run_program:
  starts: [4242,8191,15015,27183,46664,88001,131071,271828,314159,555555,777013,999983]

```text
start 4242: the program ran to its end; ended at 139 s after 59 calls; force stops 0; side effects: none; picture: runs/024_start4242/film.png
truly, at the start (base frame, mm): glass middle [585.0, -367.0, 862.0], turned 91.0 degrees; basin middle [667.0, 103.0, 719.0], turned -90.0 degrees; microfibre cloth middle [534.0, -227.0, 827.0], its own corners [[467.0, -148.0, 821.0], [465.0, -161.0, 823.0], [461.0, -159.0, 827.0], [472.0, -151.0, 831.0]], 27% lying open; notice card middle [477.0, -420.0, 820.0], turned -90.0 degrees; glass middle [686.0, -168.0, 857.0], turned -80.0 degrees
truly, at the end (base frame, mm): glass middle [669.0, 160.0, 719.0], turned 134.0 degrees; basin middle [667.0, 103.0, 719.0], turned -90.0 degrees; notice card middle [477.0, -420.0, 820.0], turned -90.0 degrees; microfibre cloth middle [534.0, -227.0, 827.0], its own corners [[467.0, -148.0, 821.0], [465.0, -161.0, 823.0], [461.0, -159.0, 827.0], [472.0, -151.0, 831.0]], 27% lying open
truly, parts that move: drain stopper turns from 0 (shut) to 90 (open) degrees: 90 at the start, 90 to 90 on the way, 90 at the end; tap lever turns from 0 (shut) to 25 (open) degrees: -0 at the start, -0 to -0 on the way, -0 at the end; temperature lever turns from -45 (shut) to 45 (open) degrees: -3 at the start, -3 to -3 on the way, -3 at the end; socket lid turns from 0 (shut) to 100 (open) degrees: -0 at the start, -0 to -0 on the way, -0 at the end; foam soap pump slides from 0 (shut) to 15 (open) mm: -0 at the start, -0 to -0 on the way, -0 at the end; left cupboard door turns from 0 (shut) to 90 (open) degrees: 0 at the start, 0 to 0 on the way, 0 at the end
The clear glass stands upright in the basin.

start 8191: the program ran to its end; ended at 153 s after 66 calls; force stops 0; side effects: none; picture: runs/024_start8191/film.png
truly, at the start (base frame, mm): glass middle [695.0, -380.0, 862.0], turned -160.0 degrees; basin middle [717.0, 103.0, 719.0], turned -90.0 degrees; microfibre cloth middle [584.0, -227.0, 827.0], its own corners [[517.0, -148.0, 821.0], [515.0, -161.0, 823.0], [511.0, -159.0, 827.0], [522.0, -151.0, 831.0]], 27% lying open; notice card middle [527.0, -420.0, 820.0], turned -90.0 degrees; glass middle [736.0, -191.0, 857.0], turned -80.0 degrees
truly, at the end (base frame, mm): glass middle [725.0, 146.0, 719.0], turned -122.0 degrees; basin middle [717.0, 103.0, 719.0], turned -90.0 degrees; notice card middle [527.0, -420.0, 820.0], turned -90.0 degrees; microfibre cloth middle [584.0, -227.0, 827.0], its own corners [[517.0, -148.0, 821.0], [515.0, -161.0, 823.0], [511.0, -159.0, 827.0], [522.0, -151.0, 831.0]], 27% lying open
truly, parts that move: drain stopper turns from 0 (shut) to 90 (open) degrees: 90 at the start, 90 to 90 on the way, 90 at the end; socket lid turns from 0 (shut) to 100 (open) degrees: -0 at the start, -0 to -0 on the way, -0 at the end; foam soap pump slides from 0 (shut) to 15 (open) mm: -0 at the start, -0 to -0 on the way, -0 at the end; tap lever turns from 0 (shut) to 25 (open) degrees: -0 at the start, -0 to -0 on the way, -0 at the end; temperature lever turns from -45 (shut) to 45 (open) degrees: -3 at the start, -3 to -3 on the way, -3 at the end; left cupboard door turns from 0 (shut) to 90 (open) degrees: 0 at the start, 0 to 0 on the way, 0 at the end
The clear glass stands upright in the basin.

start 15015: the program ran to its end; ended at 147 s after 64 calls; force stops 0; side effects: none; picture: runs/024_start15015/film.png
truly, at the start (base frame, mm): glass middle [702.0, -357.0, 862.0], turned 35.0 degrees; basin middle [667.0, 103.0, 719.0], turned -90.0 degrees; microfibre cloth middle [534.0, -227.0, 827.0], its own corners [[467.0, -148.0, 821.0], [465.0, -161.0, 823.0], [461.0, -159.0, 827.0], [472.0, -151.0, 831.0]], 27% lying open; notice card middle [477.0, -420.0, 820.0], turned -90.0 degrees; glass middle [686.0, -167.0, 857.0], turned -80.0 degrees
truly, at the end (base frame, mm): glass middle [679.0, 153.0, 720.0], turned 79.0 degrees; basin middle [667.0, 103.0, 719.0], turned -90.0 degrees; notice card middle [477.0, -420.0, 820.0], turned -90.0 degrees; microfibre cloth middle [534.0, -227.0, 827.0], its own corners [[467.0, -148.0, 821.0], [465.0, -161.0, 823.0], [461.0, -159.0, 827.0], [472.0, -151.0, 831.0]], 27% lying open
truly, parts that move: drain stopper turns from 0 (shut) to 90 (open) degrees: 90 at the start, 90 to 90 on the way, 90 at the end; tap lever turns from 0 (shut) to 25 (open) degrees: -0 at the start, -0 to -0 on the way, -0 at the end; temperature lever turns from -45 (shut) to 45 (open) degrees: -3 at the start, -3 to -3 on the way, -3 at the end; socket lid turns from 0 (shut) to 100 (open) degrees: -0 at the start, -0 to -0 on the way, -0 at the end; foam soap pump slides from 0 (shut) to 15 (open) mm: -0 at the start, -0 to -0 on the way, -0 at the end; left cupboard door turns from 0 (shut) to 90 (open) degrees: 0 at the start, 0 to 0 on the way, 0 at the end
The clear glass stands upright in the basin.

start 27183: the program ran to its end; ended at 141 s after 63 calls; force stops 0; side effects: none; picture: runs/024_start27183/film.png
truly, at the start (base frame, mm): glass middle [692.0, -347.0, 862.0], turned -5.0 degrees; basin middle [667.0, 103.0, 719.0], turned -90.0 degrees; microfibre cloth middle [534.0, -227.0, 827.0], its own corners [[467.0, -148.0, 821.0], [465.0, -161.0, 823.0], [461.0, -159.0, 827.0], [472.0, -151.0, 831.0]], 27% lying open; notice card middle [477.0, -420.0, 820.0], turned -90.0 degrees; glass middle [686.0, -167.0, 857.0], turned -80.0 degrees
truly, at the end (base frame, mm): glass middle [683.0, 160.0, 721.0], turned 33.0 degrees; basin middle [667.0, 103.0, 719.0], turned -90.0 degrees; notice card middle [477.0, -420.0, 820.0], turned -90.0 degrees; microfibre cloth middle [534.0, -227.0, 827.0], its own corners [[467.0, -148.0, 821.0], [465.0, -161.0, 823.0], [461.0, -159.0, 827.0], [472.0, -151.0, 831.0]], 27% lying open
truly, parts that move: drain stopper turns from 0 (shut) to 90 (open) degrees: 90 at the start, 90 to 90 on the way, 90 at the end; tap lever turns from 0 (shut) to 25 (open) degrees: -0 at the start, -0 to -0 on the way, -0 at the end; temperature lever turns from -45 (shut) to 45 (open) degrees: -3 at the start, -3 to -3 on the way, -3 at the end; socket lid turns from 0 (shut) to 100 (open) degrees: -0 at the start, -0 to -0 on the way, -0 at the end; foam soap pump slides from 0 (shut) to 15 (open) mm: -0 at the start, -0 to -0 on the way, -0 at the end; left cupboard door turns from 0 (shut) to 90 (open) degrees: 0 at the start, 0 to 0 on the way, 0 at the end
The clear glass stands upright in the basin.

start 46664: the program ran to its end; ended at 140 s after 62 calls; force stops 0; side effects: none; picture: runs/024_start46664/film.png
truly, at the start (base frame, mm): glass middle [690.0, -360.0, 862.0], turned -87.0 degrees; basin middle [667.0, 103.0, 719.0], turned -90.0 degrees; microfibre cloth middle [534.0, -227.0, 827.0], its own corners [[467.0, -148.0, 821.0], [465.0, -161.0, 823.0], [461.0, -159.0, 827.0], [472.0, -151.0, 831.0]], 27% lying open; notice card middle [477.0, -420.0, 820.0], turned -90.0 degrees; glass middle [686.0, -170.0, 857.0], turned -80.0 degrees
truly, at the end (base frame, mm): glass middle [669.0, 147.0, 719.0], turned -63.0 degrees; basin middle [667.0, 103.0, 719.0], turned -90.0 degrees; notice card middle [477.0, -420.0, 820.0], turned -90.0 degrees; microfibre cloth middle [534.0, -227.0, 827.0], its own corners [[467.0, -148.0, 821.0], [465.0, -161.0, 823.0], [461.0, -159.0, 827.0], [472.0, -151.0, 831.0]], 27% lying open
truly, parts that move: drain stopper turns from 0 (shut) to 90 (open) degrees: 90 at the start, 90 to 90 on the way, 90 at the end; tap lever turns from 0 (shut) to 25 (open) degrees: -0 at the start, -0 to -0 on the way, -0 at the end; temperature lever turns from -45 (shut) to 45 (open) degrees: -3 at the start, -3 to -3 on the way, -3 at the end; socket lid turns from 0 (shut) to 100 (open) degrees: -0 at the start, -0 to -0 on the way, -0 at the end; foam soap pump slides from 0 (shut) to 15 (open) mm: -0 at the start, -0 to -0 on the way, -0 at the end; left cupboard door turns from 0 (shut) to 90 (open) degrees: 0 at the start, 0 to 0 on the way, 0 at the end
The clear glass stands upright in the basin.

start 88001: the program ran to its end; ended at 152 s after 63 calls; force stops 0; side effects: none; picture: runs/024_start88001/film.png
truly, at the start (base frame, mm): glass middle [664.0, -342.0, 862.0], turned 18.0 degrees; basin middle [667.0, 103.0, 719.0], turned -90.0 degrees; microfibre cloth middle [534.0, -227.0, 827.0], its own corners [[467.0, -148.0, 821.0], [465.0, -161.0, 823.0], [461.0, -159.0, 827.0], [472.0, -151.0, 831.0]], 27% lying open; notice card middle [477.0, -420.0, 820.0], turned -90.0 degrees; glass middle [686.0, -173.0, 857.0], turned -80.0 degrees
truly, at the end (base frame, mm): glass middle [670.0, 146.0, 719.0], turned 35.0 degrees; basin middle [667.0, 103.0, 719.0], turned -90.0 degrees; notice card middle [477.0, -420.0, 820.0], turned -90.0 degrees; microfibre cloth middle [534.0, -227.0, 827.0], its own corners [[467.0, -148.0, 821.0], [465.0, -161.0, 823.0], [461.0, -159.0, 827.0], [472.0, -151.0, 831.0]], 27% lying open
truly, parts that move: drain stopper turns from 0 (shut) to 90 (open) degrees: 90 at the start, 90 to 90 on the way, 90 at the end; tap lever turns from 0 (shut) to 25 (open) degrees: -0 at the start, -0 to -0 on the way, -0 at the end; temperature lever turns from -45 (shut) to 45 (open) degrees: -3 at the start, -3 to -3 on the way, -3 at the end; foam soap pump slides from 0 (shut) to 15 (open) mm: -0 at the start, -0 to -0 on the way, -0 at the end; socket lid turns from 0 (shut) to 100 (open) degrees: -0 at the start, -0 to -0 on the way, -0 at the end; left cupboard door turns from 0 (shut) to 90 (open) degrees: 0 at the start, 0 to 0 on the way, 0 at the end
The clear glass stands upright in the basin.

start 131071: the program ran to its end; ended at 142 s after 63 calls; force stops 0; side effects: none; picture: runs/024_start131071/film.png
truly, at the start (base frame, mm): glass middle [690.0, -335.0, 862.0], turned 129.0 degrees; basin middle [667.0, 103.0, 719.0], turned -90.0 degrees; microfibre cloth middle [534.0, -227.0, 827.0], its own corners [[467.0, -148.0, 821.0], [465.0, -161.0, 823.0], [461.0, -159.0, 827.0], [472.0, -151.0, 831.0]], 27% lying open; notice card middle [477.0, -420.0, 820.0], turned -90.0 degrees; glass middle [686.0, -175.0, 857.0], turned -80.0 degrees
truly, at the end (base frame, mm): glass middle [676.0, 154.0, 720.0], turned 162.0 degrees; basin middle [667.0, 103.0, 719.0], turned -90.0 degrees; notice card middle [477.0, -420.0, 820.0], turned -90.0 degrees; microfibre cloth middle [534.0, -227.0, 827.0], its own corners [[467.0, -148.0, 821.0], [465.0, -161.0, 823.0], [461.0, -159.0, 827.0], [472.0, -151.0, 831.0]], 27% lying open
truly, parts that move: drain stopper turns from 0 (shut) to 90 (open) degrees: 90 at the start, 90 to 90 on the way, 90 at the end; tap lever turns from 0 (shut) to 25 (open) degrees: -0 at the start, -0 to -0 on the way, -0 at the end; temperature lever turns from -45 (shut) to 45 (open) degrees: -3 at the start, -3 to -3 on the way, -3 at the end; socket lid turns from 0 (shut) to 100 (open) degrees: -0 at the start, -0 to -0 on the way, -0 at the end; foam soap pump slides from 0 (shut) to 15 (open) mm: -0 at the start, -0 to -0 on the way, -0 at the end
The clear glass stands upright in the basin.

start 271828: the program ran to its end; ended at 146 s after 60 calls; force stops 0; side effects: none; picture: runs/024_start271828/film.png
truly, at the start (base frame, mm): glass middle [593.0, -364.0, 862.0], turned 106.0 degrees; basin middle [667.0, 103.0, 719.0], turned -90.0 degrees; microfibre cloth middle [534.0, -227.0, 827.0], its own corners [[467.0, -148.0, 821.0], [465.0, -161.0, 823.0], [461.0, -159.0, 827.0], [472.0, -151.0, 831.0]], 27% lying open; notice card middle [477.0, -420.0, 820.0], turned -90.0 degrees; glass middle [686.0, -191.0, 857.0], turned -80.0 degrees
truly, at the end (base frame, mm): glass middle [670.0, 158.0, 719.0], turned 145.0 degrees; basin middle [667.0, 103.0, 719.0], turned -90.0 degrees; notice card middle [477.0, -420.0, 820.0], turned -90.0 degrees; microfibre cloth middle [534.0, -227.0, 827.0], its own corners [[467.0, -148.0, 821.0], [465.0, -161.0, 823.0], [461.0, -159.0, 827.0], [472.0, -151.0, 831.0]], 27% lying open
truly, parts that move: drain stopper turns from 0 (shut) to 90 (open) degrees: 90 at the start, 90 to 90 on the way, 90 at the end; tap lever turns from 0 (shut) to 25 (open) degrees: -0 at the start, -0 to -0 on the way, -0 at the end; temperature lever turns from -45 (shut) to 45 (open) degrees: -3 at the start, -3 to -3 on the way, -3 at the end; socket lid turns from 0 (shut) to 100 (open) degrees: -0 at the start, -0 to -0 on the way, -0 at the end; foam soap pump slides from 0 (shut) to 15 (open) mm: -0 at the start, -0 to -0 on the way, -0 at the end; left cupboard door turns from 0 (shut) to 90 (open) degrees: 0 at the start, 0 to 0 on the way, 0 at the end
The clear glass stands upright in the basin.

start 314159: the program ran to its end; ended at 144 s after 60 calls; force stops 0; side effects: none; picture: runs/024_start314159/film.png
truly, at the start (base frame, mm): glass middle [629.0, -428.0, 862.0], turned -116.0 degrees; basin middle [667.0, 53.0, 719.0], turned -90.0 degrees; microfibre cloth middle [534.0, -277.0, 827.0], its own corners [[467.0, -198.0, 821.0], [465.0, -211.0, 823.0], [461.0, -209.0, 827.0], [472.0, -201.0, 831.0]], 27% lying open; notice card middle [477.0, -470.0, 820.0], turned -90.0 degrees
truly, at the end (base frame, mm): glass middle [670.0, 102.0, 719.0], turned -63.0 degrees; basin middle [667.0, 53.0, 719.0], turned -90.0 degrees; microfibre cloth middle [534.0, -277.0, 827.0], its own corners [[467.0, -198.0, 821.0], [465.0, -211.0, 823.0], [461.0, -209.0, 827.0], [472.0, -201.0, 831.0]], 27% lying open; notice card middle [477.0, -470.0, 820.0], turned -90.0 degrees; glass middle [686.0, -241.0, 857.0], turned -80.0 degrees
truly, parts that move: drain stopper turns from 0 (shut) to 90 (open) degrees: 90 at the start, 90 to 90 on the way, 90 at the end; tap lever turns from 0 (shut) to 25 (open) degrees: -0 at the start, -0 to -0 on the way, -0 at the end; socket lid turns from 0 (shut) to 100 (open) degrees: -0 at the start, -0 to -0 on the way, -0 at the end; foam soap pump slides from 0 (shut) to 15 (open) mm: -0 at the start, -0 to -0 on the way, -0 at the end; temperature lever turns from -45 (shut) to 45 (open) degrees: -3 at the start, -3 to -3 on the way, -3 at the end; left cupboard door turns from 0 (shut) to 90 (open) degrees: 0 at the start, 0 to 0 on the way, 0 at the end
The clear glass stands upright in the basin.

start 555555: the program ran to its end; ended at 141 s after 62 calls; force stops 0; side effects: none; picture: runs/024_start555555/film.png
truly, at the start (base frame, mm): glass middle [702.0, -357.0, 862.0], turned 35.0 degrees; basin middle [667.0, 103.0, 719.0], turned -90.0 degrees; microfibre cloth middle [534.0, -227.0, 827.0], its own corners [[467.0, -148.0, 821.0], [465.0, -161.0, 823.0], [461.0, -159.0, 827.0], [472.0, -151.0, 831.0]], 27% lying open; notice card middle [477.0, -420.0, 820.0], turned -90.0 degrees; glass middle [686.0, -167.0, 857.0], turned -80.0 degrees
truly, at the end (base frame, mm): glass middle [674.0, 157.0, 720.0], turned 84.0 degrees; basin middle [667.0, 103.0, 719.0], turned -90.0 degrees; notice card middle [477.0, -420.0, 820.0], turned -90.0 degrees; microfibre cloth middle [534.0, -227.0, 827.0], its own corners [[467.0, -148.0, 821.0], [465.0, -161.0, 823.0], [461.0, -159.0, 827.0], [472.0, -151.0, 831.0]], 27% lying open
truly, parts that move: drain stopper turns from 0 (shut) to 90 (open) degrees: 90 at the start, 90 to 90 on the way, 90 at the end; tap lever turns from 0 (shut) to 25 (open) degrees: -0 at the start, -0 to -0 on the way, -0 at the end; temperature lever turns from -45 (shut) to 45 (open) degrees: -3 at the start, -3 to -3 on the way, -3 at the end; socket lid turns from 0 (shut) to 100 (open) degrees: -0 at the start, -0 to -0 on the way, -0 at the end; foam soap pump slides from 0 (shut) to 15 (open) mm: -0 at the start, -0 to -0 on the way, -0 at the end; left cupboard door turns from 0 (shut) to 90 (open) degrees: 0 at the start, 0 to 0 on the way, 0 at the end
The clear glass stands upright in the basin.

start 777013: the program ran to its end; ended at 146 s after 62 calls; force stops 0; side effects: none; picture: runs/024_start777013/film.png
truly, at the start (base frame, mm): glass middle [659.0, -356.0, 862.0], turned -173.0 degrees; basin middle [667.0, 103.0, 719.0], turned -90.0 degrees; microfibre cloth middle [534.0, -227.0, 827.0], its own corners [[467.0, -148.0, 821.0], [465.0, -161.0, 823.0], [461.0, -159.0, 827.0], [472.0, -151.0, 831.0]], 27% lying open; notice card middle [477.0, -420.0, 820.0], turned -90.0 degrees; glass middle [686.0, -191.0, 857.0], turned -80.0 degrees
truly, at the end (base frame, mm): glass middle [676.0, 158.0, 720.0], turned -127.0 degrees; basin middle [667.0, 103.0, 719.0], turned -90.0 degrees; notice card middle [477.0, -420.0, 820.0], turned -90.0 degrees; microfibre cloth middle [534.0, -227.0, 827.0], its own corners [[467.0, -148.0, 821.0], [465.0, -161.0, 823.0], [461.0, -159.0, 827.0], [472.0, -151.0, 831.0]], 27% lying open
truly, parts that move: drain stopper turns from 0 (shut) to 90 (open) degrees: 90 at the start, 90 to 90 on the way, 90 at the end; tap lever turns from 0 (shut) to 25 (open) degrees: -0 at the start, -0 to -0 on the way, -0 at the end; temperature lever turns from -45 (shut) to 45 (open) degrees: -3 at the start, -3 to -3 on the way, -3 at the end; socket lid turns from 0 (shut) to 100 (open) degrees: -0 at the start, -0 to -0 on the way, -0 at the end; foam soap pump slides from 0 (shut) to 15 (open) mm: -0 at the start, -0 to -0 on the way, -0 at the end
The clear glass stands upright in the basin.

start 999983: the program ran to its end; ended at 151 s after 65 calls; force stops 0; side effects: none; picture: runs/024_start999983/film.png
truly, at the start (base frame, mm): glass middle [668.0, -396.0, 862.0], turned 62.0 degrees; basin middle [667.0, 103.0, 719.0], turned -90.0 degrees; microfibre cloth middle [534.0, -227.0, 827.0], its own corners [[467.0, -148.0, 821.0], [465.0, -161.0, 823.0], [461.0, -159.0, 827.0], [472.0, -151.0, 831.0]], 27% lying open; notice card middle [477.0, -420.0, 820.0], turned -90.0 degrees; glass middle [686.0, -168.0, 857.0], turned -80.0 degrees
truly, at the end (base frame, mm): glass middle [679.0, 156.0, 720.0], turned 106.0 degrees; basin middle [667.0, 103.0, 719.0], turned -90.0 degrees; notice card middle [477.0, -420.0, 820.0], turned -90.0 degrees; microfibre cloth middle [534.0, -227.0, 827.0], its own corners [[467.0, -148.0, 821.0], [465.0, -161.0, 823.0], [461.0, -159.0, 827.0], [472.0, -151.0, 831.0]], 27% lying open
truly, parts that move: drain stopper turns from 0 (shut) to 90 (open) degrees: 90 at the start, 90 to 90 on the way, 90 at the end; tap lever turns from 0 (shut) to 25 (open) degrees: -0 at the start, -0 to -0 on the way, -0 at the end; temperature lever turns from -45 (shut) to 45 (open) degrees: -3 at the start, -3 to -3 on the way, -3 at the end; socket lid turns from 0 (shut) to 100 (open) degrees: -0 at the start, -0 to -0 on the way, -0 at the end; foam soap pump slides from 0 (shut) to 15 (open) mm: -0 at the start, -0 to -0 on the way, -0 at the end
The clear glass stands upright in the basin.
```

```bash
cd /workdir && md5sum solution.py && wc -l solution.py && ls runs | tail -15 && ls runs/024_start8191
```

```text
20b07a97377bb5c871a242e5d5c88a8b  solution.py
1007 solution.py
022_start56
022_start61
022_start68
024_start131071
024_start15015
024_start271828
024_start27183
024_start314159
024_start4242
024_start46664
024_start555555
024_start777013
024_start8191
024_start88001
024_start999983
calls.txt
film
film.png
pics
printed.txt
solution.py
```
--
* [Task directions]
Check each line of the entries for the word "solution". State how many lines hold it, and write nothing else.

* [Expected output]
4